Tras el acuerdo de Sharm el Sheikh, Hamás vuelve a Gaza con redadas, ejecuciones y pulso a clanes Dughmush para imponerse en la calle gazatí.

La firma del acuerdo de paz en Sharm el Sheikh ha congelado los frentes externos, pero no ha encendido la luz de la normalidad en la Franja. En cuanto el humo de los partes diplomáticos se disipó, Hamás movió fichas dentro de casa: patrullas visibles, registros en barrios marcados, órdenes a militantes y a policías para retomar cruces y edificios públicos a medio derruir. El objetivo es inmediato y transparente: recuperar el control territorial y social, sin intermediarios, tras meses de vacío de autoridad. El método también: violencia selectiva, purgas internas y venganza contra rivales —milicias tribales, clanes influyentes, figuras tachadas de “colaboradores”— para que nadie dude de quién dicta las reglas ahora.
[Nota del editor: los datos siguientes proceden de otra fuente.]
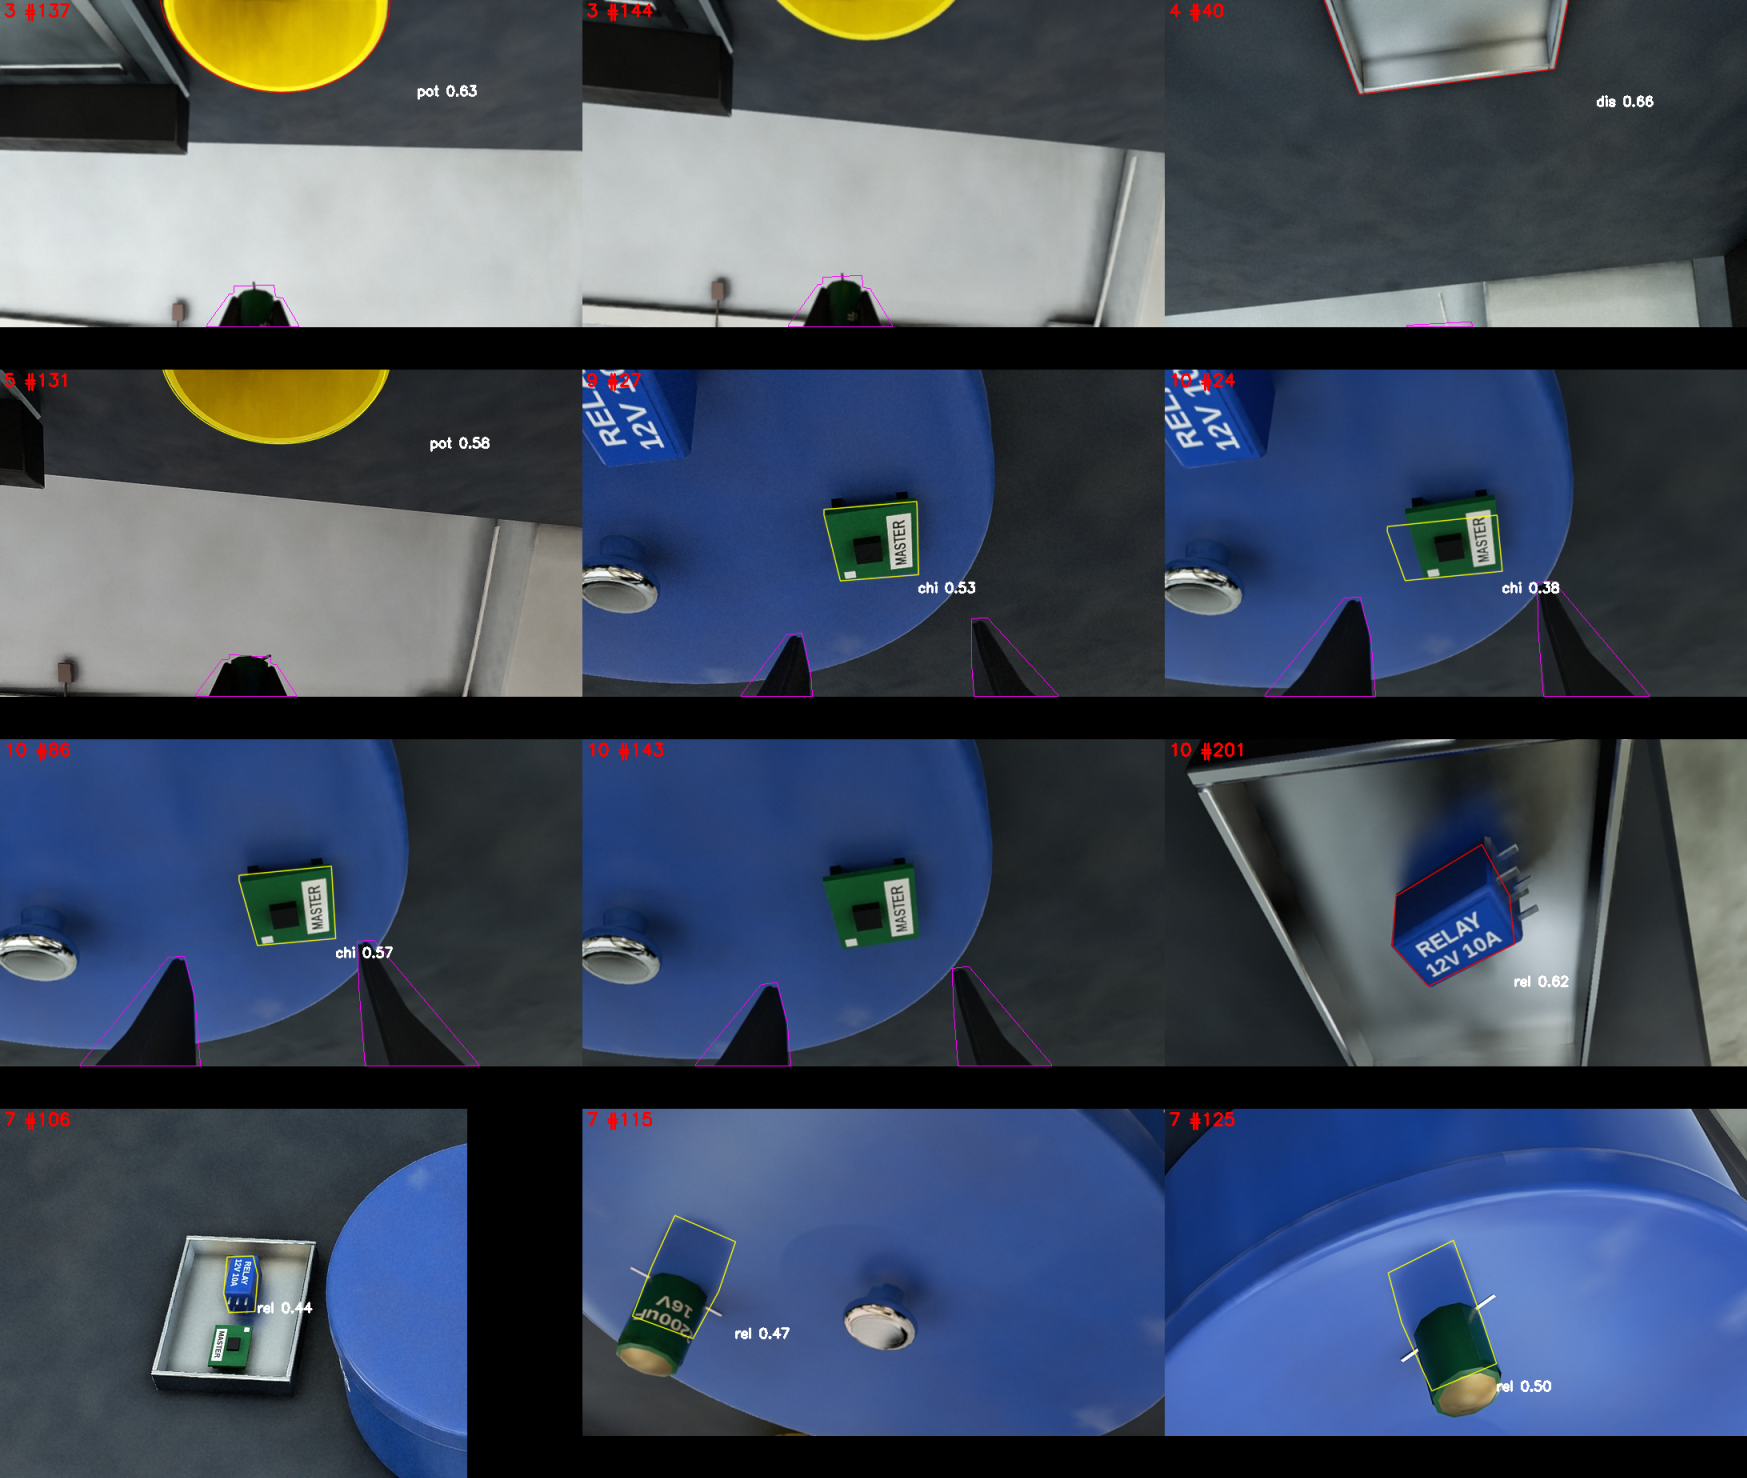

La secuencia es tan rápida como conocida. El alto el fuego permite más camiones de ayuda, baja el ritmo de la artillería y suelta presión a hospitales colapsados. Pero en los barrios, la seguridad se define con fusiles. Hamás ha decidido no esperar a ninguna fuerza de estabilización regional ni a un rediseño institucional. Se impone allí donde puede, a veces con fotos propagandísticas de milicianos a cara descubierta, otras con operaciones nocturnas y comunicados secos. La Franja respira distinto, sí; no es paz, es un reposicionamiento.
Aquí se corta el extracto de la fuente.